IR/IGF1R signaling in the amygdala contributes to cold-induced thermogenesis. (A) Rectal temperature in Hippo-CTR (n = 4) and Hippo-DKO mice (n = 5) during a 3-h exposure to a 6 °C environment. (B) Rectal temperature in CeA-CTR (n = 9) and CeA-DKO mice (n = 10) during a 3-h exposure to a 6 °C environment. *P < 0.05 by unpaired t test. (C) Thermal images using a FLIR T300 Infrared Camera showing surface temperature after 3 h at 6 °C between CeA-CTR and CeA-DKO mice. (D) Fluorescent images of brain sections of mice 7 d after injection of the PRV-765 virus in the BAT. BLA, basolateral amygdalar area; BMA, basomedial amygdalar nucleus; COA, cortical amygdalar area; ENTl, entorhinal area lateral part; PA, piriform-amygdalar area; PIA, piriform area; TR, postpiriform transition area. Data are presented as mean ± SEM.

Fig. 5.

Hippo-DKO and CeA-DKO mice display increased anxiety-like behaviors. (A) Time spent in the center zone and entries in center zone in open field test in Hippo-CTR (n = 12) and Hippo-DKO mice (n = 15). (B) Assessment of anxiety as number of buried marbles over 30 min during a marble-burying task in Hippo-CTR (n = 15) and Hippo-DKO mice (n = 17). (C) Time spent in light compartment during light/dark box test in Hippo-CTR (n = 11) and Hippo-DKO mice (n = 12). (D) Time spent in the center zone and entries in center zone in open field test in CeA-CTR (n = 13) and CeA-DKO mice (n = 14). (E) Assessment of anxiety as number of buried marbles over 30 min during a marble-burying task test in CeA-CTR (n = 9) and CeA-DKO mice (n = 9). (F) Time spent in light compartment during light/dark box test in CeA-CTR (n = 18) and CeA-DKO mice (n = 19). *P < 0.05, **P < 0.01 by unpaired t test.
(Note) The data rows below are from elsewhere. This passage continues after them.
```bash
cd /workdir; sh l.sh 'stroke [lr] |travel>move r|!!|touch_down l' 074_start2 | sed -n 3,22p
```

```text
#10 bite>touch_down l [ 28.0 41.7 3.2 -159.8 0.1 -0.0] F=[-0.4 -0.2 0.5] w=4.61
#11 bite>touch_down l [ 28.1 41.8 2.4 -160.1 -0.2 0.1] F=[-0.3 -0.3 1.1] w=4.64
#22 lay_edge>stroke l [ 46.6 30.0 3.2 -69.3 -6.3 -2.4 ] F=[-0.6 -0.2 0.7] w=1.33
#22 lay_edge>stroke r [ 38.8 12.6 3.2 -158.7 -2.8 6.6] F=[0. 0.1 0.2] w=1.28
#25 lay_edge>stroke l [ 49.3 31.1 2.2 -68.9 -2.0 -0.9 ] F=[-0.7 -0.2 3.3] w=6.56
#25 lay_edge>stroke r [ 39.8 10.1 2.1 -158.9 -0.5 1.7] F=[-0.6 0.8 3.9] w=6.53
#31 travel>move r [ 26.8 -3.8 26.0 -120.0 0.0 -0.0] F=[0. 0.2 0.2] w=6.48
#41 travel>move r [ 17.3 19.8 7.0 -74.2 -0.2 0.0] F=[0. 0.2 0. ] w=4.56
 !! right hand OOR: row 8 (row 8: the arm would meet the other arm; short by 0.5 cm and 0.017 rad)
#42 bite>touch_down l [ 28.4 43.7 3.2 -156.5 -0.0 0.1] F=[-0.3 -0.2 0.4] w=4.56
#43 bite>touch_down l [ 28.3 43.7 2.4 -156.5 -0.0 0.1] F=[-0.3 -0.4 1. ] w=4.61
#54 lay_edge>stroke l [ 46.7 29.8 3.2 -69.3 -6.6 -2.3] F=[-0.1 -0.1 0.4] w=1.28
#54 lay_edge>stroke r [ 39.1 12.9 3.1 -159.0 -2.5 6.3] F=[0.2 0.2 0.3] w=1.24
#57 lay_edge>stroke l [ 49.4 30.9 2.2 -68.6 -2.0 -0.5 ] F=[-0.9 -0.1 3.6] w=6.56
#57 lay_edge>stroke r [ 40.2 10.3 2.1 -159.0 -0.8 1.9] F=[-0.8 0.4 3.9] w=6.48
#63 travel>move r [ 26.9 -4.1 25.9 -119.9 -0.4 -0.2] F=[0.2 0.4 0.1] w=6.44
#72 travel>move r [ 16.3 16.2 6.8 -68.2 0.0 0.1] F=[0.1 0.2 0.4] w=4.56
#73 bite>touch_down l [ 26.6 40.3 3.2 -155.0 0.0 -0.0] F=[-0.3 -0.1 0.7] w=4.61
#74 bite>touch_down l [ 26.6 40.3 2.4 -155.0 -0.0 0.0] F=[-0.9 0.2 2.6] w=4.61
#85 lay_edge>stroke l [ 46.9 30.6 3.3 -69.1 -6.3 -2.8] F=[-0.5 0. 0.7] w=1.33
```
Data are presented as mean ± SEM.

Fig. 6.

Hippo-DKO and CeA-DKO mice have impaired cognition. (A) Time spent exploring the novel object during the test session of the object recognition task in Hippo-CTR (n = 8) and Hippo-DKO mice (n = 9). (B) Time spent exploring the object that was moved during the test session of the object location task in Hippo-CTR (n = 4) and Hippo-DKO mice (n = 5). (C) Errors recorded during the 10 acquisition trials, 1-wk, and 1-mo memory testing of the Stone T maze in Hippo-CTR (n = 7) and Hipp-DKO mice (n = 8). (D) Time spent exploring the novel object during the test session of the object recognition task in CeA-CTR (n = 9) and CeA-DKO mice (n = 10). (E) Time spent exploring the object that was moved during the test session of the object location task in CeA-CTR (n = 6) and CeA-DKO mice (n = 6). (F) Errors recorded during the 10 acquisition trials, 1-wk, and 1-mo memory testing of the Stone T maze in CeA-CTR (n = 7) and CeA-DKO mice (n = 9). ^#P < 0.05, ^##P < 0.01, ^###P < 0.001 by unpaired t test. *P < 0.05, **P < 0.01 between DKO and control mice by unpaired t test. Data are presented as mean ± SEM.